Sanggar Anak Akar Alternatif Pendidikan Seni Dan Budaya

Pekan Kedua - Siasat Jakarta Biennale (4)

Sanggar Anak Akar Alternatif Pendidikan Seni Dan Budaya

- detikHot
Senin, 18 Nov 2013 14:43 WIB
dok. Astrid Septriana
Jakarta - Salah satu pendidikan seni rupa alternatif yang ada di Indonesia adalah Sanggar Anak Akar. Bagi salah satu pendiri Sanggar Anak Akar, Susilo Adinegoro, seni rupa adalah sebuah medium penyadaran.

"Ini siasat untuk membangun kesadaran kritis warga dan anak-anak. Jika seni rupa hanya dilihat dari segi estetis saja, itu hanya akan menjebak kesadaran kita," ujarnya kepada DetikHot, pekan lalu.

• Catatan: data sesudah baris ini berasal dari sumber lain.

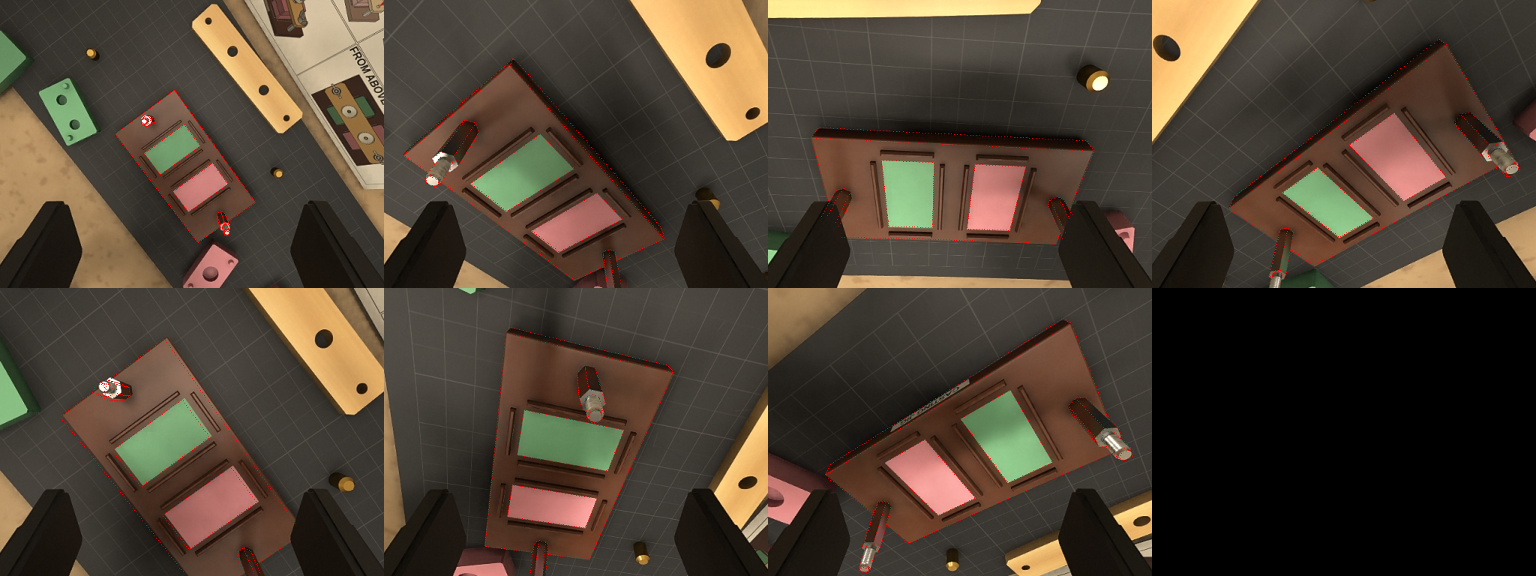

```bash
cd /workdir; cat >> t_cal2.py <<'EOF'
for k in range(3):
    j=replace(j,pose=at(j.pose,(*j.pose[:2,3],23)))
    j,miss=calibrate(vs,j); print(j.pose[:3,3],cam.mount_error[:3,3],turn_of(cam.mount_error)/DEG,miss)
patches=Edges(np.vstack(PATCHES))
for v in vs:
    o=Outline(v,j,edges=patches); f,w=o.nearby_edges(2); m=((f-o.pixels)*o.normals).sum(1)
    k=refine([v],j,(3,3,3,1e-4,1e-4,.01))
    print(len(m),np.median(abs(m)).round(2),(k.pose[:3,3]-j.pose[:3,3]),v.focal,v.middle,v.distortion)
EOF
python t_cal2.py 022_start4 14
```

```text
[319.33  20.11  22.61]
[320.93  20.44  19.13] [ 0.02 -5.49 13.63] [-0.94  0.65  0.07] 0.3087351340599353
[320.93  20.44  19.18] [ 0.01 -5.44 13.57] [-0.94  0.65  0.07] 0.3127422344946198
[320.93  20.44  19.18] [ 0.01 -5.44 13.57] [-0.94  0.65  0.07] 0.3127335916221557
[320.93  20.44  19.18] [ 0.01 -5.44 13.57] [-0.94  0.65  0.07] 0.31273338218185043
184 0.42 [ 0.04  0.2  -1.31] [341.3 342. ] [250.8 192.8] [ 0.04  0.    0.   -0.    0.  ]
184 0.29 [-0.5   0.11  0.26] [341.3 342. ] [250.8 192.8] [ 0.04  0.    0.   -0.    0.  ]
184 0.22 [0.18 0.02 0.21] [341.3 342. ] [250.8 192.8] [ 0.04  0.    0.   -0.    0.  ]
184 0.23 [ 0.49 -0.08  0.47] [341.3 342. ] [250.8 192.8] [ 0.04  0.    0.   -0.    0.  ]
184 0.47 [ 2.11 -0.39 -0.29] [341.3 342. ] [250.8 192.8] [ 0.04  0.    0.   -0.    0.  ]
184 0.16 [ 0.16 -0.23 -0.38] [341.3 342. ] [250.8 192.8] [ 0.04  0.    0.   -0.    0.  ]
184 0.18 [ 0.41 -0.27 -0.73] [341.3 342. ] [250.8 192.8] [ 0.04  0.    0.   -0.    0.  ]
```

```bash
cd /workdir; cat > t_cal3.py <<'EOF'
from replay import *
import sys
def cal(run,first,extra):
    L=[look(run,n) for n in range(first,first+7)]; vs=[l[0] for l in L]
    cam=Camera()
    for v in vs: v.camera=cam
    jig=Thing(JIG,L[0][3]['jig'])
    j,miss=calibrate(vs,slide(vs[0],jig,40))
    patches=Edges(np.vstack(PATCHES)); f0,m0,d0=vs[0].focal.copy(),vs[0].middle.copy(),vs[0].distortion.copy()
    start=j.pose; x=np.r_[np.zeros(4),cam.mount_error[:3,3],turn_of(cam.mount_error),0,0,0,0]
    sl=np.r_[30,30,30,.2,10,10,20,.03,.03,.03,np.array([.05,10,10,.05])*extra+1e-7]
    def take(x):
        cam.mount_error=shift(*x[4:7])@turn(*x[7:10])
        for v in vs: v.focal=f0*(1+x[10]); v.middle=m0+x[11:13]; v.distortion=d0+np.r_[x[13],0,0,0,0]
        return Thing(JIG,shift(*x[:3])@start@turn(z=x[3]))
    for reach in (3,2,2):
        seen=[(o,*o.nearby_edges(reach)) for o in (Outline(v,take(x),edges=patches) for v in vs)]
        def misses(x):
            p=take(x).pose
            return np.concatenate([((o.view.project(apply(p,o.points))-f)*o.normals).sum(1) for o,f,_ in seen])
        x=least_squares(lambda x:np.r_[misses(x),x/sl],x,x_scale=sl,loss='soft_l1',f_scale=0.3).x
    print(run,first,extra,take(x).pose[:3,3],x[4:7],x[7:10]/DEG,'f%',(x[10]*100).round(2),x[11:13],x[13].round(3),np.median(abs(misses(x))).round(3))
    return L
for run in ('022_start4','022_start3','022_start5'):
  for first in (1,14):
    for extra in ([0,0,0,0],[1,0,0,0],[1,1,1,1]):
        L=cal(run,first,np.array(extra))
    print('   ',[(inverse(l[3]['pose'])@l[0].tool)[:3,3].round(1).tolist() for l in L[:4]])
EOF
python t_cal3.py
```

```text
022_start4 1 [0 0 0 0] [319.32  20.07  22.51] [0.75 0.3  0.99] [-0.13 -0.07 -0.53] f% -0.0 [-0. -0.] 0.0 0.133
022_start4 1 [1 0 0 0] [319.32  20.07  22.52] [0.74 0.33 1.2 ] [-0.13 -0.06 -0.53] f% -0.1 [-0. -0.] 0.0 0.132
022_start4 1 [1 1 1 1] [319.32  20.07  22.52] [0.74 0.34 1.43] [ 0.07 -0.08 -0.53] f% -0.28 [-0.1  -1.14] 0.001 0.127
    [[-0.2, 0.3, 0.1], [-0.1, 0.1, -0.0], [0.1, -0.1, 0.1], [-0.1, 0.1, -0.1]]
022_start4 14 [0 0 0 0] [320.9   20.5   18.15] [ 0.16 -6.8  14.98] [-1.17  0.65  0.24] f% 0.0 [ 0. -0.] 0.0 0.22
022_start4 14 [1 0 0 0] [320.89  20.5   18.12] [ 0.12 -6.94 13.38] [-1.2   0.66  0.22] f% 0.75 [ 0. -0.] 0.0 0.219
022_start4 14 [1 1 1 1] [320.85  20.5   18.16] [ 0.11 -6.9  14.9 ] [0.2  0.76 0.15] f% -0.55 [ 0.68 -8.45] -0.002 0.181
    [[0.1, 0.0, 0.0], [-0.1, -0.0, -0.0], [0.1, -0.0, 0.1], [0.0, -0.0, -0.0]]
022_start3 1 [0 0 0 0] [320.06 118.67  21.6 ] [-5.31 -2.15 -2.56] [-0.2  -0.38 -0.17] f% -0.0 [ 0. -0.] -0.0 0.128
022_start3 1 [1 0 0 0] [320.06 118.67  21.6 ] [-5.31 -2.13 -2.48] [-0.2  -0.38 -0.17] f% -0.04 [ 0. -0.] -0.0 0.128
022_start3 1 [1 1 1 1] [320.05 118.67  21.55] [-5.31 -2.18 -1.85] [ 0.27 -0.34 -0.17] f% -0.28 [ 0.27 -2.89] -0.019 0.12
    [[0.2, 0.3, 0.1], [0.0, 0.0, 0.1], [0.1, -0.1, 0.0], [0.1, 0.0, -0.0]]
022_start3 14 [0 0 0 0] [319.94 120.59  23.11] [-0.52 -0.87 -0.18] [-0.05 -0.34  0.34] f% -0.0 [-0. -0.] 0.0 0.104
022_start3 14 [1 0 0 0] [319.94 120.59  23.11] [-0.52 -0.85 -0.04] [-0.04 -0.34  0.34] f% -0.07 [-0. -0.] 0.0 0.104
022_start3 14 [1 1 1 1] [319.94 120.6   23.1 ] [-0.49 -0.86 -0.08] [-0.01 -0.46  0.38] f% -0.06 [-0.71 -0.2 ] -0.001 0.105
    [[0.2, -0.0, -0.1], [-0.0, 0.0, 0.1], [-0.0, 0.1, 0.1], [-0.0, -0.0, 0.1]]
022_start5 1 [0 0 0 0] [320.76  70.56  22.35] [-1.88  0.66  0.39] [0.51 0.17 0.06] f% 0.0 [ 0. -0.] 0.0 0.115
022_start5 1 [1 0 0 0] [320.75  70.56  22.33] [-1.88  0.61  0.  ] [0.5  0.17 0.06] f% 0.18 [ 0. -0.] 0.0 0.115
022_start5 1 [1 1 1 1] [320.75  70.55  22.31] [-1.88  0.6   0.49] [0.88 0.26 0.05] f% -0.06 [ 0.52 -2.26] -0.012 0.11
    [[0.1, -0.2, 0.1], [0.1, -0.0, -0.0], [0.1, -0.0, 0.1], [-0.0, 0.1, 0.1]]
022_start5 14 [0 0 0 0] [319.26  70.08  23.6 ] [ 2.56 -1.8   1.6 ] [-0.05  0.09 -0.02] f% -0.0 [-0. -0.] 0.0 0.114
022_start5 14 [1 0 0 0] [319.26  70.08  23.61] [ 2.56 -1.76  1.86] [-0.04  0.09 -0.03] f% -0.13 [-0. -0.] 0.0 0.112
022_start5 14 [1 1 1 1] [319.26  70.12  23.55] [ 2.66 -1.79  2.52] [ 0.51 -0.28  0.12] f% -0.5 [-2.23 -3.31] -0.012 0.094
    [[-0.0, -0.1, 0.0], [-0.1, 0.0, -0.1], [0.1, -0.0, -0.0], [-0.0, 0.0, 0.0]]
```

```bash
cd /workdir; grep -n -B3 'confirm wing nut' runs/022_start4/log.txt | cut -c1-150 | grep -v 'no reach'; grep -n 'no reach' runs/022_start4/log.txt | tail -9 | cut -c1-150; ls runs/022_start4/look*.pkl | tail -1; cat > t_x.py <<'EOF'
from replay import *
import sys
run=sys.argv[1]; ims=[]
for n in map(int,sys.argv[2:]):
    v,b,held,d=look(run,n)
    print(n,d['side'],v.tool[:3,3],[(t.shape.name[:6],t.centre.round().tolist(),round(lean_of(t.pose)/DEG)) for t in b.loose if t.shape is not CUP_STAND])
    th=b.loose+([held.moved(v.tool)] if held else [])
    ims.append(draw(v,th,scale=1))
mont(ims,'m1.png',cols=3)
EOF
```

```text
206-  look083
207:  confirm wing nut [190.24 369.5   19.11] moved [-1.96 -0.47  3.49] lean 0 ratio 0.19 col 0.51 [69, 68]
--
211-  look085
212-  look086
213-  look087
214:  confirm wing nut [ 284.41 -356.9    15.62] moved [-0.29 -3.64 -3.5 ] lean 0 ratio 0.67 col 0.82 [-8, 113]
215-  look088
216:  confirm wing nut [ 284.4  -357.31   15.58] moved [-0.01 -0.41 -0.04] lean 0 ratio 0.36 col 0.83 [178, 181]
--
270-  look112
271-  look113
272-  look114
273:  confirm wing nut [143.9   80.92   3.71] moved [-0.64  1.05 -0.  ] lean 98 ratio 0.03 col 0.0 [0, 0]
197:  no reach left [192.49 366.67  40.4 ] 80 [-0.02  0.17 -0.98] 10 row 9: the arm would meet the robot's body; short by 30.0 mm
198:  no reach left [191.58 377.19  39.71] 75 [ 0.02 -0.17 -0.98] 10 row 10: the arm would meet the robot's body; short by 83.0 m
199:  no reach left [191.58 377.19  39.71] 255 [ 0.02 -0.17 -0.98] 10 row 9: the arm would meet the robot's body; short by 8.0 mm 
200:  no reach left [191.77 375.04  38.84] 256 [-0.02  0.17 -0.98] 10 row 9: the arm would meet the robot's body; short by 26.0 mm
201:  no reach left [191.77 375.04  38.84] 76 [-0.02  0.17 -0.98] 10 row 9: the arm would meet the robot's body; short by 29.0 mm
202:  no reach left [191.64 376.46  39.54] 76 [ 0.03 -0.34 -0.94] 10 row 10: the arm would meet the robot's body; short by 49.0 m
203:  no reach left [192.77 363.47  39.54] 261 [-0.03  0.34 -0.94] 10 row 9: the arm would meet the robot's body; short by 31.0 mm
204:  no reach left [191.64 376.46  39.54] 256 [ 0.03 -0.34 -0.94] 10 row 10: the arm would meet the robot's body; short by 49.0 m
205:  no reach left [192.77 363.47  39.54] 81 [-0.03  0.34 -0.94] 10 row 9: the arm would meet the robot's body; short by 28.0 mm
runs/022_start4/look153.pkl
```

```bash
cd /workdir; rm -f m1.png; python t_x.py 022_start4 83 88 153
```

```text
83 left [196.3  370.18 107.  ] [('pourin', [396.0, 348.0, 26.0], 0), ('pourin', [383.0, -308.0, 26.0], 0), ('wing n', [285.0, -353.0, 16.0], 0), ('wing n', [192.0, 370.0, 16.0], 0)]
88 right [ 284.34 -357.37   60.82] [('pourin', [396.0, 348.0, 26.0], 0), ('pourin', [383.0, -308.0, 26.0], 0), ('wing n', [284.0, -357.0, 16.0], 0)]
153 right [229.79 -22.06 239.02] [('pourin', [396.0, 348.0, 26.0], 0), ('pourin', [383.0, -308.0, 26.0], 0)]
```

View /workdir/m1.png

Sekolah yang menggunakan filosofi akar ini telah membangun komunitas dari kampung ke kampung lewat pendekatan seni serta kebudayaan. Mereka memiliki akademi perkusi, dongeng, dan akademi art & perform untuk mengintegrasikan bunyi, rupa, gerak dan kata.

SCROLL TO CONTINUE WITH CONTENT

"Saya juga ingin mengajak orang-orang untuk memaknai seni di luar apa-apa yang lazim disebut seni. Saya senang jika seni di luar seni, direspons oleh banyak orang dan terjadi kolaborasi," ujarnya.

Dalam penggalangan dana, sanggar tersebut tidak bergantung pada donasi masyarakat saja, melainkan usaha mandiri. "Karena kemandirian memberikan kebebasan untuk melakukan hal-hal yang ingin kami lakukan," kata Susilo. 

Menurut Afra Suci Ramadhan dari organisasi Pamflet yang merupakan penyelenggara diskusi Jakarta Biennale 2013, Sanggar Anak Akar punya peran yang besar dalam memberi pendidikan pada anak jalanan.

"Karena anak-anak jalanan juga merupakan generasi muda. Di sana selain diberikan pendidikan soal seni rupa, anak-anak juga diberi pendidikan life skill," kata Afra.

Organisasi Pamflet sendiri menyambut baik visi dari Sanggar Anak Akar. Diskusi soal pendidikan dan gerak seni di kalangan anak muda relevan dengan apa yang diusung oleh pihaknya. "Kami melihat bagaimana aktivisme anak muda dan seni itu berkesinambungan. Karena aktivisme sendiri itu selalu butuh banyak ide segar dan bisa datang dari seni," ujarnya.

Dalam tiga kali diskusi yang diadakan, Pamflet melihat, pilihan senimanyang menjadi partisipan di Jakarta Biennale kali ini tidak apolitis. "Baik seniman dalam negeri maupun luar negeri yang dipilih oleh pihak Jakarta Biennale, sudah sangat politis dan melibatkan partisipasi publik," kata Afra.